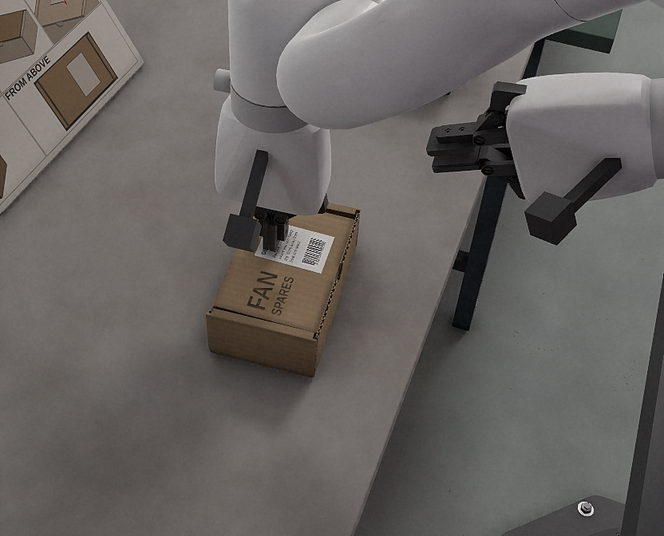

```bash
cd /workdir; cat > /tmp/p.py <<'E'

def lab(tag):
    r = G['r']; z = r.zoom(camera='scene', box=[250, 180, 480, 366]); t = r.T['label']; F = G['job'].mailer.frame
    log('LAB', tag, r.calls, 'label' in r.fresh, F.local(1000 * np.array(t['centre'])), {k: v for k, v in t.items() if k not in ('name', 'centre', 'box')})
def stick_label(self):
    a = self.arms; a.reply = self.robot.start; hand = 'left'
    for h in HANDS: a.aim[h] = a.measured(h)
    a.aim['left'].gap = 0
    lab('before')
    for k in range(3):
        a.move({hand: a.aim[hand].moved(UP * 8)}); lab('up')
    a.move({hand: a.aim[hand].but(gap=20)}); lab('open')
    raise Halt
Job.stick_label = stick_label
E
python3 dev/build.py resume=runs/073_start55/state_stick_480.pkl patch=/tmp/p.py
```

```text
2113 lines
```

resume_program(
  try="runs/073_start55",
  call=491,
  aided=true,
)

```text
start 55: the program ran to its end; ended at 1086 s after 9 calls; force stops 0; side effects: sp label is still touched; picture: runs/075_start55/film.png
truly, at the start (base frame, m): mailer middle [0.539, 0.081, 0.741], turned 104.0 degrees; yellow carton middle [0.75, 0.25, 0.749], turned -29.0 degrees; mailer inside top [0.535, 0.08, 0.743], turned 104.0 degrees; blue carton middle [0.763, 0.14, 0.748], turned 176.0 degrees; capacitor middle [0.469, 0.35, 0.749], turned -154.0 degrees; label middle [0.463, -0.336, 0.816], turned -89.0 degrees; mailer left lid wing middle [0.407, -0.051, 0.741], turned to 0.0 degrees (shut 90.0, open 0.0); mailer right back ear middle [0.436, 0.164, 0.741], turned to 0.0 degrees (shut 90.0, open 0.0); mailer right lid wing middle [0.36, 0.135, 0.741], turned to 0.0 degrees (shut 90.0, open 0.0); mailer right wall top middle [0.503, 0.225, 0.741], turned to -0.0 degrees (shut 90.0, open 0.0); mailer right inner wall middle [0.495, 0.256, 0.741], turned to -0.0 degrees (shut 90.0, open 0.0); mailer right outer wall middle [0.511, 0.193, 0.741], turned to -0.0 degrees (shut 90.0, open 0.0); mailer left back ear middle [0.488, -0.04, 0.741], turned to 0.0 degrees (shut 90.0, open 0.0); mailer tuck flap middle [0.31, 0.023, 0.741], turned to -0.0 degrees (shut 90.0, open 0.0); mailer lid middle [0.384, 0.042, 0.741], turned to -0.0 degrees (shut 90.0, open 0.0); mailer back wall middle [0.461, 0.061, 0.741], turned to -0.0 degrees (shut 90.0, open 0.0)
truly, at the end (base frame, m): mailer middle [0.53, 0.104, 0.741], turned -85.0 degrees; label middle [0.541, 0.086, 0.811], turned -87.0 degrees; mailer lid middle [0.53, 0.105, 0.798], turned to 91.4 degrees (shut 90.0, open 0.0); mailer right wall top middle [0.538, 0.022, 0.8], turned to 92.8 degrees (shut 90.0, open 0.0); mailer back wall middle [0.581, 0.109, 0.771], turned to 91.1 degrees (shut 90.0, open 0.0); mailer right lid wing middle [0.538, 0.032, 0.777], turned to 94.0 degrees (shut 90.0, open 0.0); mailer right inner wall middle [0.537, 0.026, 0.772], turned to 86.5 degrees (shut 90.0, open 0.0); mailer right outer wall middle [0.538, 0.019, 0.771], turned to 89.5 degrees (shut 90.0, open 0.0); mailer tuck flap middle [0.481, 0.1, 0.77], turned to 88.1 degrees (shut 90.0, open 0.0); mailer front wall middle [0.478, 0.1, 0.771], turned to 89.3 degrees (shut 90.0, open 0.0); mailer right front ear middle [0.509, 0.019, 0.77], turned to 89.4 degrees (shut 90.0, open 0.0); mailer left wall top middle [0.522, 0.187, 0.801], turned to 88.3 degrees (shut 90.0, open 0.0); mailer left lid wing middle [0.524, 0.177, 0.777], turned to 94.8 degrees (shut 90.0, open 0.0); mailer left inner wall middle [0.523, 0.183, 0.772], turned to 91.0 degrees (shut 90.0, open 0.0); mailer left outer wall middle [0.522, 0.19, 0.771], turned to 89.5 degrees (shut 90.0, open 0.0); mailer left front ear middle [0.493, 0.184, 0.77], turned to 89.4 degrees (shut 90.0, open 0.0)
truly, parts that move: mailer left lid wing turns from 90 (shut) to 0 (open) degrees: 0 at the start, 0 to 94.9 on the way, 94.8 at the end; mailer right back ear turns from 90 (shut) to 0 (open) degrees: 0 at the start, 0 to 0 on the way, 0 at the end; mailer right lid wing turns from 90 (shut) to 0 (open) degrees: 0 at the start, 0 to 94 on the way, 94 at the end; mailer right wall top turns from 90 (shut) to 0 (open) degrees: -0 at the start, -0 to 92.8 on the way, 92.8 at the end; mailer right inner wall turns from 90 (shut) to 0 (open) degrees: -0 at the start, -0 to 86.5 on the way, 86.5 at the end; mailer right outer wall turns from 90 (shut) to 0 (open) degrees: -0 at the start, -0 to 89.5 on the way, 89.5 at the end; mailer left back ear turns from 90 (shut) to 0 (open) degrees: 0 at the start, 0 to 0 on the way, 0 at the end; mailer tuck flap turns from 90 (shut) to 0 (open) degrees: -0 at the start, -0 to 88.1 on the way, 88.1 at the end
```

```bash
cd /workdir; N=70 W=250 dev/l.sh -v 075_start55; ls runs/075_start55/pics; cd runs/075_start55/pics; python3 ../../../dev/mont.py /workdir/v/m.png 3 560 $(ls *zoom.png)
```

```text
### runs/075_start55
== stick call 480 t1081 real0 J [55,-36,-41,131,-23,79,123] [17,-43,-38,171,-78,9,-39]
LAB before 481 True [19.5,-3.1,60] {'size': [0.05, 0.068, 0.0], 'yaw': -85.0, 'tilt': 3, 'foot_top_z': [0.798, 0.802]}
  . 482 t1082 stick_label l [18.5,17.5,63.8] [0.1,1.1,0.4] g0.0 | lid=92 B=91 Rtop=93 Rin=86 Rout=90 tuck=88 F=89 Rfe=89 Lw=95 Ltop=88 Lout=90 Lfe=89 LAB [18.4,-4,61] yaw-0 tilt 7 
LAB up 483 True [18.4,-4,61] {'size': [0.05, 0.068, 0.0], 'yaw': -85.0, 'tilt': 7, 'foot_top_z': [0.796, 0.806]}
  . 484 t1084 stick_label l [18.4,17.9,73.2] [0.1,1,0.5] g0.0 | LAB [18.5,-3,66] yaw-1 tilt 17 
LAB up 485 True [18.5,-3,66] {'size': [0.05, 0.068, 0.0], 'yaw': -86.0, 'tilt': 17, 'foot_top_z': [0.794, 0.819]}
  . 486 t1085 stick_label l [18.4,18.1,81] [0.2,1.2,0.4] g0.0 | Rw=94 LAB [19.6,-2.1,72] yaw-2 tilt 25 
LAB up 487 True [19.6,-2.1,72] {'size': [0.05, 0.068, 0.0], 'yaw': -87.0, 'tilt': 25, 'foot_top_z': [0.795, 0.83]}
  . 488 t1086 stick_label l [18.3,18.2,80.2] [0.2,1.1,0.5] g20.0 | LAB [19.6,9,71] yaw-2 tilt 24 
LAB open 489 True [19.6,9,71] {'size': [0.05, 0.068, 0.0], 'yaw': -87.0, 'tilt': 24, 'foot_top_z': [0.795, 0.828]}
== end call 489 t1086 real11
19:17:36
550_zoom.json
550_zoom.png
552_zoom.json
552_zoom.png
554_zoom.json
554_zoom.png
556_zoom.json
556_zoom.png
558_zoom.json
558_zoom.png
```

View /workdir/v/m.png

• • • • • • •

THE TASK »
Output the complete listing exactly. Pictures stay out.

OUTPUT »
```bash
cd /workdir; cat > /tmp/p.py <<'E'

def lab(tag):
    r = G['r']; z = r.zoom(camera='scene', box=[250, 180, 480, 366]); t = r.T['label']; F = G['job'].mailer.frame
    log('LAB', tag, r.calls, 'label' in r.fresh, F.local(1000 * np.array(t['centre'])), {k: v for k, v in t.items() if k not in ('name', 'centre', 'box')})
def stick_label(self):
    a = self.arms; a.reply = self.robot.start; hand = 'left'
    for h in HANDS: a.aim[h] = a.measured(h)
    a.aim['left'].gap = 0
    lab('before')
    for k in range(3):
        a.move({hand: a.aim[hand].moved(UP * 8)}); lab('up')
    a.move({hand: a.aim[hand].but(gap=20)}); lab('open')
    raise Halt
Job.stick_label = stick_label
E
python3 dev/build.py resume=runs/073_start55/state_stick_480.pkl patch=/tmp/p.py
```

```text
2113 lines
```

resume_program(
  try="runs/073_start55",
  call=491,
  aided=true,
)

```text
start 55: the program ran to its end; ended at 1086 s after 9 calls; force stops 0; side effects: sp label is still touched; picture: runs/075_start55/film.png
truly, at the start (base frame, m): mailer middle [0.539, 0.081, 0.741], turned 104.0 degrees; yellow carton middle [0.75, 0.25, 0.749], turned -29.0 degrees; mailer inside top [0.535, 0.08, 0.743], turned 104.0 degrees; blue carton middle [0.763, 0.14, 0.748], turned 176.0 degrees; capacitor middle [0.469, 0.35, 0.749], turned -154.0 degrees; label middle [0.463, -0.336, 0.816], turned -89.0 degrees; mailer left lid wing middle [0.407, -0.051, 0.741], turned to 0.0 degrees (shut 90.0, open 0.0); mailer right back ear middle [0.436, 0.164, 0.741], turned to 0.0 degrees (shut 90.0, open 0.0); mailer right lid wing middle [0.36, 0.135, 0.741], turned to 0.0 degrees (shut 90.0, open 0.0); mailer right wall top middle [0.503, 0.225, 0.741], turned to -0.0 degrees (shut 90.0, open 0.0); mailer right inner wall middle [0.495, 0.256, 0.741], turned to -0.0 degrees (shut 90.0, open 0.0); mailer right outer wall middle [0.511, 0.193, 0.741], turned to -0.0 degrees (shut 90.0, open 0.0); mailer left back ear middle [0.488, -0.04, 0.741], turned to 0.0 degrees (shut 90.0, open 0.0); mailer tuck flap middle [0.31, 0.023, 0.741], turned to -0.0 degrees (shut 90.0, open 0.0); mailer lid middle [0.384, 0.042, 0.741], turned to -0.0 degrees (shut 90.0, open 0.0); mailer back wall middle [0.461, 0.061, 0.741], turned to -0.0 degrees (shut 90.0, open 0.0)
truly, at the end (base frame, m): mailer middle [0.53, 0.104, 0.741], turned -85.0 degrees; label middle [0.541, 0.086, 0.811], turned -87.0 degrees; mailer lid middle [0.53, 0.105, 0.798], turned to 91.4 degrees (shut 90.0, open 0.0); mailer right wall top middle [0.538, 0.022, 0.8], turned to 92.8 degrees (shut 90.0, open 0.0); mailer back wall middle [0.581, 0.109, 0.771], turned to 91.1 degrees (shut 90.0, open 0.0); mailer right lid wing middle [0.538, 0.032, 0.777], turned to 94.0 degrees (shut 90.0, open 0.0); mailer right inner wall middle [0.537, 0.026, 0.772], turned to 86.5 degrees (shut 90.0, open 0.0); mailer right outer wall middle [0.538, 0.019, 0.771], turned to 89.5 degrees (shut 90.0, open 0.0); mailer tuck flap middle [0.481, 0.1, 0.77], turned to 88.1 degrees (shut 90.0, open 0.0); mailer front wall middle [0.478, 0.1, 0.771], turned to 89.3 degrees (shut 90.0, open 0.0); mailer right front ear middle [0.509, 0.019, 0.77], turned to 89.4 degrees (shut 90.0, open 0.0); mailer left wall top middle [0.522, 0.187, 0.801], turned to 88.3 degrees (shut 90.0, open 0.0); mailer left lid wing middle [0.524, 0.177, 0.777], turned to 94.8 degrees (shut 90.0, open 0.0); mailer left inner wall middle [0.523, 0.183, 0.772], turned to 91.0 degrees (shut 90.0, open 0.0); mailer left outer wall middle [0.522, 0.19, 0.771], turned to 89.5 degrees (shut 90.0, open 0.0); mailer left front ear middle [0.493, 0.184, 0.77], turned to 89.4 degrees (shut 90.0, open 0.0)
truly, parts that move: mailer left lid wing turns from 90 (shut) to 0 (open) degrees: 0 at the start, 0 to 94.9 on the way, 94.8 at the end; mailer right back ear turns from 90 (shut) to 0 (open) degrees: 0 at the start, 0 to 0 on the way, 0 at the end; mailer right lid wing turns from 90 (shut) to 0 (open) degrees: 0 at the start, 0 to 94 on the way, 94 at the end; mailer right wall top turns from 90 (shut) to 0 (open) degrees: -0 at the start, -0 to 92.8 on the way, 92.8 at the end; mailer right inner wall turns from 90 (shut) to 0 (open) degrees: -0 at the start, -0 to 86.5 on the way, 86.5 at the end; mailer right outer wall turns from 90 (shut) to 0 (open) degrees: -0 at the start, -0 to 89.5 on the way, 89.5 at the end; mailer left back ear turns from 90 (shut) to 0 (open) degrees: 0 at the start, 0 to 0 on the way, 0 at the end; mailer tuck flap turns from 90 (shut) to 0 (open) degrees: -0 at the start, -0 to 88.1 on the way, 88.1 at the end
```

```bash
cd /workdir; N=70 W=250 dev/l.sh -v 075_start55; ls runs/075_start55/pics; cd runs/075_start55/pics; python3 ../../../dev/mont.py /workdir/v/m.png 3 560 $(ls *zoom.png)
```

```text
### runs/075_start55
== stick call 480 t1081 real0 J [55,-36,-41,131,-23,79,123] [17,-43,-38,171,-78,9,-39]
LAB before 481 True [19.5,-3.1,60] {'size': [0.05, 0.068, 0.0], 'yaw': -85.0, 'tilt': 3, 'foot_top_z': [0.798, 0.802]}
  . 482 t1082 stick_label l [18.5,17.5,63.8] [0.1,1.1,0.4] g0.0 | lid=92 B=91 Rtop=93 Rin=86 Rout=90 tuck=88 F=89 Rfe=89 Lw=95 Ltop=88 Lout=90 Lfe=89 LAB [18.4,-4,61] yaw-0 tilt 7 
LAB up 483 True [18.4,-4,61] {'size': [0.05, 0.068, 0.0], 'yaw': -85.0, 'tilt': 7, 'foot_top_z': [0.796, 0.806]}
  . 484 t1084 stick_label l [18.4,17.9,73.2] [0.1,1,0.5] g0.0 | LAB [18.5,-3,66] yaw-1 tilt 17 
LAB up 485 True [18.5,-3,66] {'size': [0.05, 0.068, 0.0], 'yaw': -86.0, 'tilt': 17, 'foot_top_z': [0.794, 0.819]}
  . 486 t1085 stick_label l [18.4,18.1,81] [0.2,1.2,0.4] g0.0 | Rw=94 LAB [19.6,-2.1,72] yaw-2 tilt 25 
LAB up 487 True [19.6,-2.1,72] {'size': [0.05, 0.068, 0.0], 'yaw': -87.0, 'tilt': 25, 'foot_top_z': [0.795, 0.83]}
  . 488 t1086 stick_label l [18.3,18.2,80.2] [0.2,1.1,0.5] g20.0 | LAB [19.6,9,71] yaw-2 tilt 24 
LAB open 489 True [19.6,9,71] {'size': [0.05, 0.068, 0.0], 'yaw': -87.0, 'tilt': 24, 'foot_top_z': [0.795, 0.828]}
== end call 489 t1086 real11
19:17:36
550_zoom.json
550_zoom.png
552_zoom.json
552_zoom.png
554_zoom.json
554_zoom.png
556_zoom.json
556_zoom.png
558_zoom.json
558_zoom.png
```

View /workdir/v/m.png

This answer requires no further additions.